The benefits of converting to UV-LED include reduced operating costs and energy consumption, lower emissions, increased safety, and more.
By Karla Witte
While the UV curing process has been in the printing industry for more than 30 years, LED- curing technology for UV printers has just begun to replace the older curing technology. This change offers compelling advantages, such as improved economics, system capabilities, and environmentally friendly benefits. Advanced UV-LED curing of inks is now available for screen printing, inkjet, offset, flexo, and other processes. Of course, without ink there can be no printing, so you can expect more developments and improved systems to continue in the future.
This article offers insight on how some companies are approaching UV curing technology.
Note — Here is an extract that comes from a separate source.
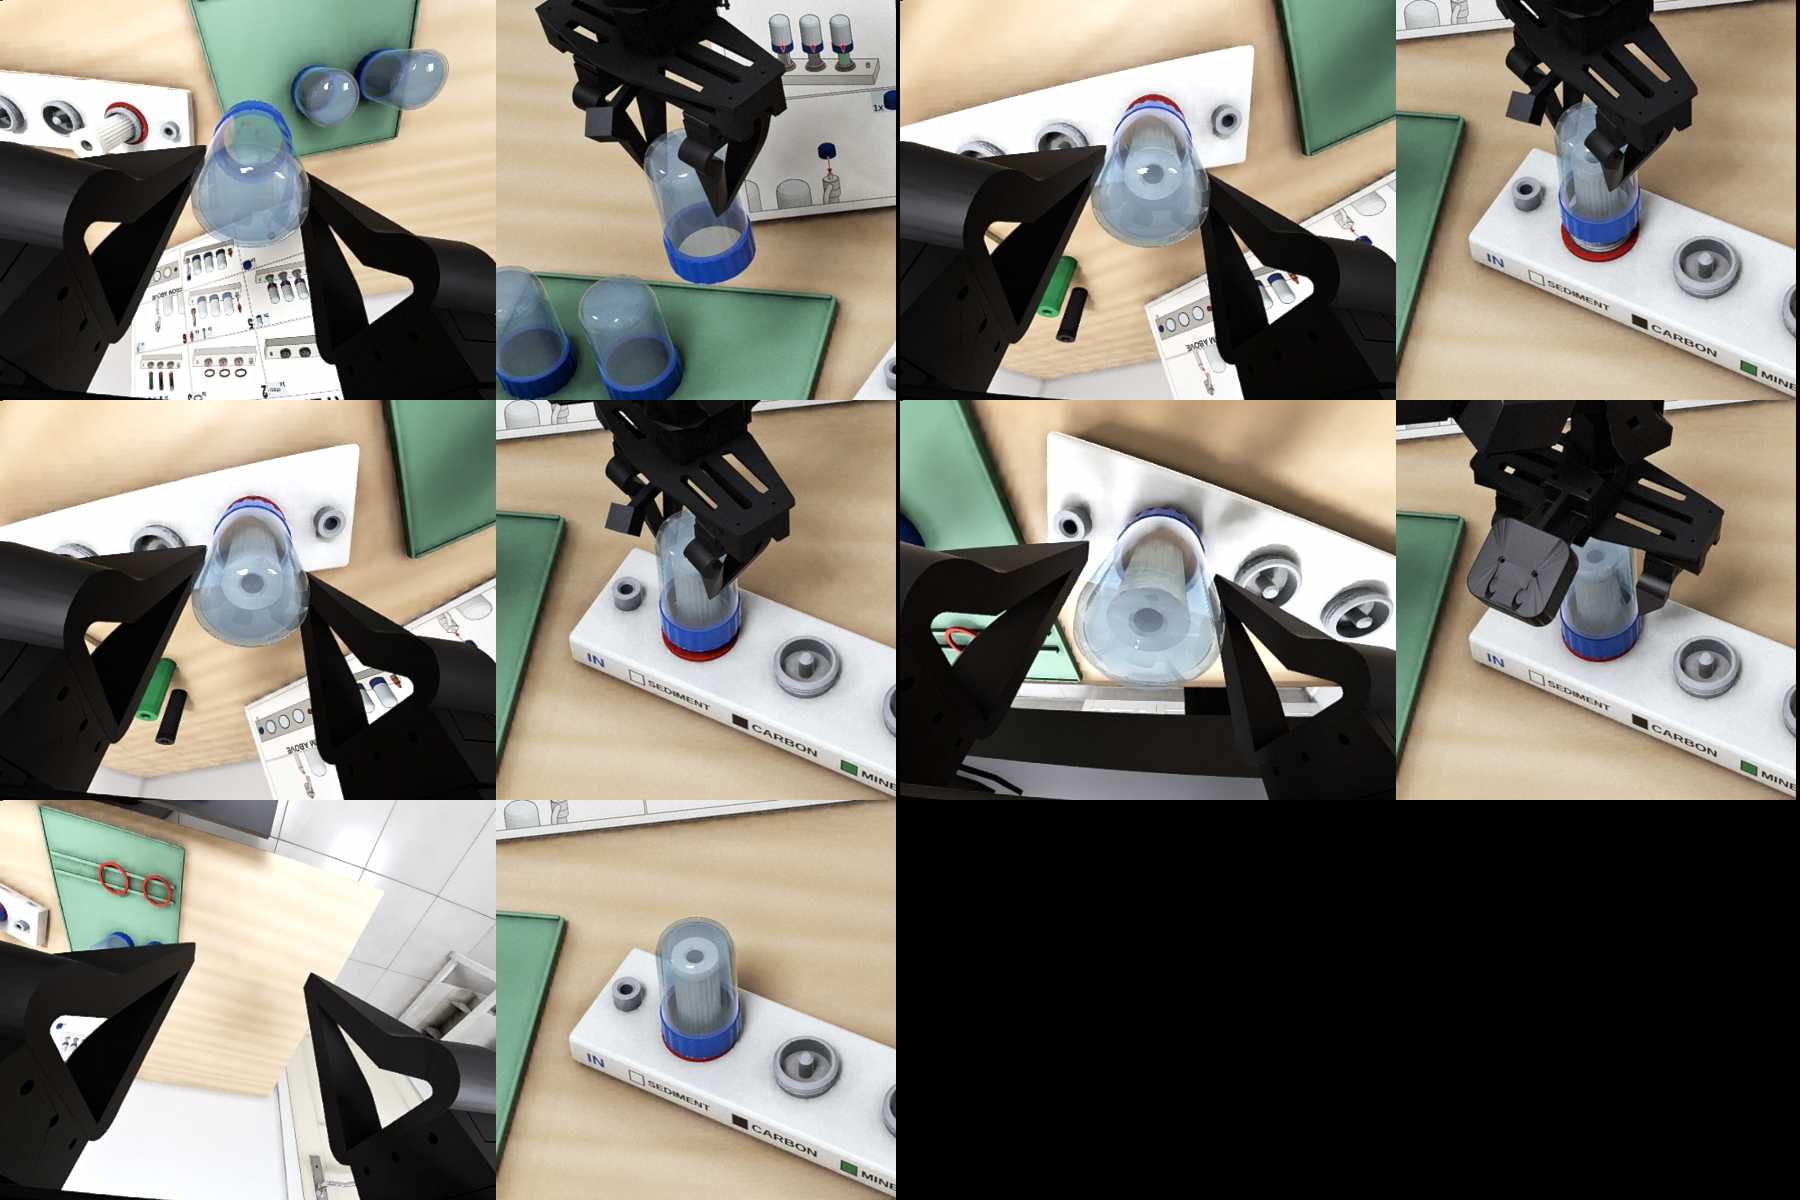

It also examines current industry challenges and questions of interest posed by printers.
Advantages of UV-LED curing
UV curing is used for drying inks, coatings, adhesives, and other UV-sensitive materials through polymerization. The process can be defined as the hardening of a liquid material when exposed to ultraviolet energy. The ultraviolet curing of inks, coatings, and adhesives requires a high-intensity source of UV energy to initiate the chemical reaction that hardens and turns the liquid into a solid through chemical polymerization.
Three key advantages that come to mind are economic, advanced capabilities, and environmental advantages. From an economic standpoint, UV-LED curing is energy efficient, long lasting, and can be regarded as low maintenance. Light-emitting diodes (LEDs) are solid-state devices that produce light when an electrical current flows from the positive (anode) side of the circuit to the negative (cathode) side. I have seen LEDs run well past 10,000 hours of working exposure without drift in Joules or Watts. Therefore, I’m not surprised to see vendors state the expected lifetime of UV-LED systems to be up to 20,000 hours.
The advanced capabilities available in the market today represent the newest developments allowing for heat-sensitive substrates, deep-through cure, small, compact machines with controlled curing intensity. Similar advancements have impacted the environment factor. The current emphasis is better than ever on workplace safety. Devices are now both mercury and ozone free, and there is greater interest in UV-A wavelength range.